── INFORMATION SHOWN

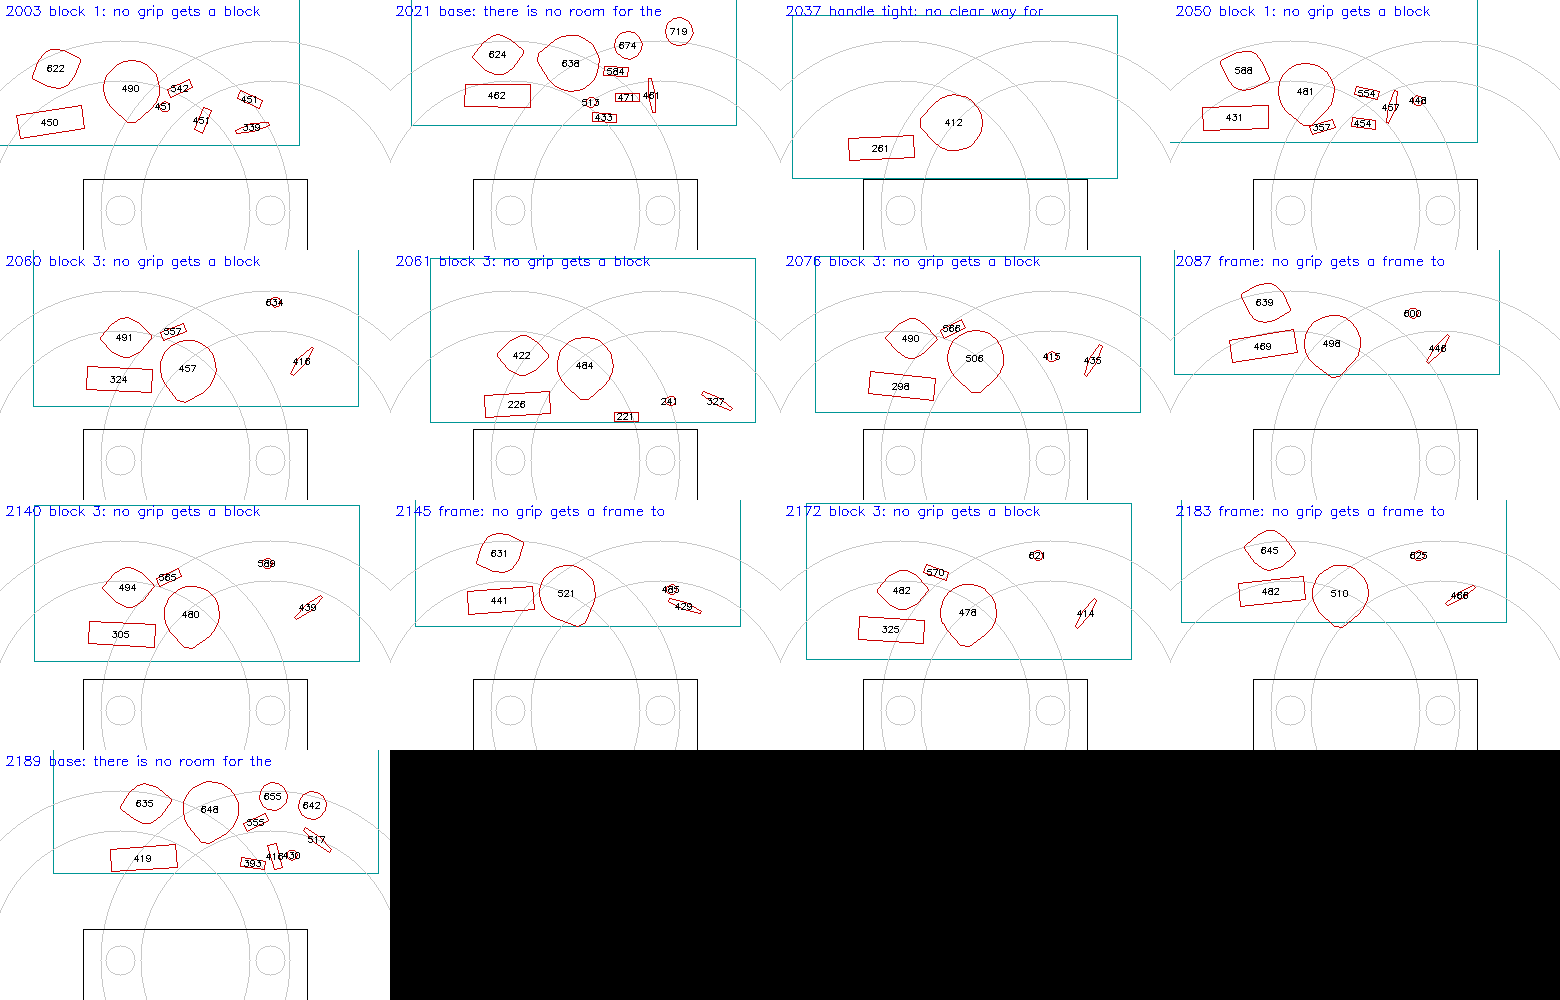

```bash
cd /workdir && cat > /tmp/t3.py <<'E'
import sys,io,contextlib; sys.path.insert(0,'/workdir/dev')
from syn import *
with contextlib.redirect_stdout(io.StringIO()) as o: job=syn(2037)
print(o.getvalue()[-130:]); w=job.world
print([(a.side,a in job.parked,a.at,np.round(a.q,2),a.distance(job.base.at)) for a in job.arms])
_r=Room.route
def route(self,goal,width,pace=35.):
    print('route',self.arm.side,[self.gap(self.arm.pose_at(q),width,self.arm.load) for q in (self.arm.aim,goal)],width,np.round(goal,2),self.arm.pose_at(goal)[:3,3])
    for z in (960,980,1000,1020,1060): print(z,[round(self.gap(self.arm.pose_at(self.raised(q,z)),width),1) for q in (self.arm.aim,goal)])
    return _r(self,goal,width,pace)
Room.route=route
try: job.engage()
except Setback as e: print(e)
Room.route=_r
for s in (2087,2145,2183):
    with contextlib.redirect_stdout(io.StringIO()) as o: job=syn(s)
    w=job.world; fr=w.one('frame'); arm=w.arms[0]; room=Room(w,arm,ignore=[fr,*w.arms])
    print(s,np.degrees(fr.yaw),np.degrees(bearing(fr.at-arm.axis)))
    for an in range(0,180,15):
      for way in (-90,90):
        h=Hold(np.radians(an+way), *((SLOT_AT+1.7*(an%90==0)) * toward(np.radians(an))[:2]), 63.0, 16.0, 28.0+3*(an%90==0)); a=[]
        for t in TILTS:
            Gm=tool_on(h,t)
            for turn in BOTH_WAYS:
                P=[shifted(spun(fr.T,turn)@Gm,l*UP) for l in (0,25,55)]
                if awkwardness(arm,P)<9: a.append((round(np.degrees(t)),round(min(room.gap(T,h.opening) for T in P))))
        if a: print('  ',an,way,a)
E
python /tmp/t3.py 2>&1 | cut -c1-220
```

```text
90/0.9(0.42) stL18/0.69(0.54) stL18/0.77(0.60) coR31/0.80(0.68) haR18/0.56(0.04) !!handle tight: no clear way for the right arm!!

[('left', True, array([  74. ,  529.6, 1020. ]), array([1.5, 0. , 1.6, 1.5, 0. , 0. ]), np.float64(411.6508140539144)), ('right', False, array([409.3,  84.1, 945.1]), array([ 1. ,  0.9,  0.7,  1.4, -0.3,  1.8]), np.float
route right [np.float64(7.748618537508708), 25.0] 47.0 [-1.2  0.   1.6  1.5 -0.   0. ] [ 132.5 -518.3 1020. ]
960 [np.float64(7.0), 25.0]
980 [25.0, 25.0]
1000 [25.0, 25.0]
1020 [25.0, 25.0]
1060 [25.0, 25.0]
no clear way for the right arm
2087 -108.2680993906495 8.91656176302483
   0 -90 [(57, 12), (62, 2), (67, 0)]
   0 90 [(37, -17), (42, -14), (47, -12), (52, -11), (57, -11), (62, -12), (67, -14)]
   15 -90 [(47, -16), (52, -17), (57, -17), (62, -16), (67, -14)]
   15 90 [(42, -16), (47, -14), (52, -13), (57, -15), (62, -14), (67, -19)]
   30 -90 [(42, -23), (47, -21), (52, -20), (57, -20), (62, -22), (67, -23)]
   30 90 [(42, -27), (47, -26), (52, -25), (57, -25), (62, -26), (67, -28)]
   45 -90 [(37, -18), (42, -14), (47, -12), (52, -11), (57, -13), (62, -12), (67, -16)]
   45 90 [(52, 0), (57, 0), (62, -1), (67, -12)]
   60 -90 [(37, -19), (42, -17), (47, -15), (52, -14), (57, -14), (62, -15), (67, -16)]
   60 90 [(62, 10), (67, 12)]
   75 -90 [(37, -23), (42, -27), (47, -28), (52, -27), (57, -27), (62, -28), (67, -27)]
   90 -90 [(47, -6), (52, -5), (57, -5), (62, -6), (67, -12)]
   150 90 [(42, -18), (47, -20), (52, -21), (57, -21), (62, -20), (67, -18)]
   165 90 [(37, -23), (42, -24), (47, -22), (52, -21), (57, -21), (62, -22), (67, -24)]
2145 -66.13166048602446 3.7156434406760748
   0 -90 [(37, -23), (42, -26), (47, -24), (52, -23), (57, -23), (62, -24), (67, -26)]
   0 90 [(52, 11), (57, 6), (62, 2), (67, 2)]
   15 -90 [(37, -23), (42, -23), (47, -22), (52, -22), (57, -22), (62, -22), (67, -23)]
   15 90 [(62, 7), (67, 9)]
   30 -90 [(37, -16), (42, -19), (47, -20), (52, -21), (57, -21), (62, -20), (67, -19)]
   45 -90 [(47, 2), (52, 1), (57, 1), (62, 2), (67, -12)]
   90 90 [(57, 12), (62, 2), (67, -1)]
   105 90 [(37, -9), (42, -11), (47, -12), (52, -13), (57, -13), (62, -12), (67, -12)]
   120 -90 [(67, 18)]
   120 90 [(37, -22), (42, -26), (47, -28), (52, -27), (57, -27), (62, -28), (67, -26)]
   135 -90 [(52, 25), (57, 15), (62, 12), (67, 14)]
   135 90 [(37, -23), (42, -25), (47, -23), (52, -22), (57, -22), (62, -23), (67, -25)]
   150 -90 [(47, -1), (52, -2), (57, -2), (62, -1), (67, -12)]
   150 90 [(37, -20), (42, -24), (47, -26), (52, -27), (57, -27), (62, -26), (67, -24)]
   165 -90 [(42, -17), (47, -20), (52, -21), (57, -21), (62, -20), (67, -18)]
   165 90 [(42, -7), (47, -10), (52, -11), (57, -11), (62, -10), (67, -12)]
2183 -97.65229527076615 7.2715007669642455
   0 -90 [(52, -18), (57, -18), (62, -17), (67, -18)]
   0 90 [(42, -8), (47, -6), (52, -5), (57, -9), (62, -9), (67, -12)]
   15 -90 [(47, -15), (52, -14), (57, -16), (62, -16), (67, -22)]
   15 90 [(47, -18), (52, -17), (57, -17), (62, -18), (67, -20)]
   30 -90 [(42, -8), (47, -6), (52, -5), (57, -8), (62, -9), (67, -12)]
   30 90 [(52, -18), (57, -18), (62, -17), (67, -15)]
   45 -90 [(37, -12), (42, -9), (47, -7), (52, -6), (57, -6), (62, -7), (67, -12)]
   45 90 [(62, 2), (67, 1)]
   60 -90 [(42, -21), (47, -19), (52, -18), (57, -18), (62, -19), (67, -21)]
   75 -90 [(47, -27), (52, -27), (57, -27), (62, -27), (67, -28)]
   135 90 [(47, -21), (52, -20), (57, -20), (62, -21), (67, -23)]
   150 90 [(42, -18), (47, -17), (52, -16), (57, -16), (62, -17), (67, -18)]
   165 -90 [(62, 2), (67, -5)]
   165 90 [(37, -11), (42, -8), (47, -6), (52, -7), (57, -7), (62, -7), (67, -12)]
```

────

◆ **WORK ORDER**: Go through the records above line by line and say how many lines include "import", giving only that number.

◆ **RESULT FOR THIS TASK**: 2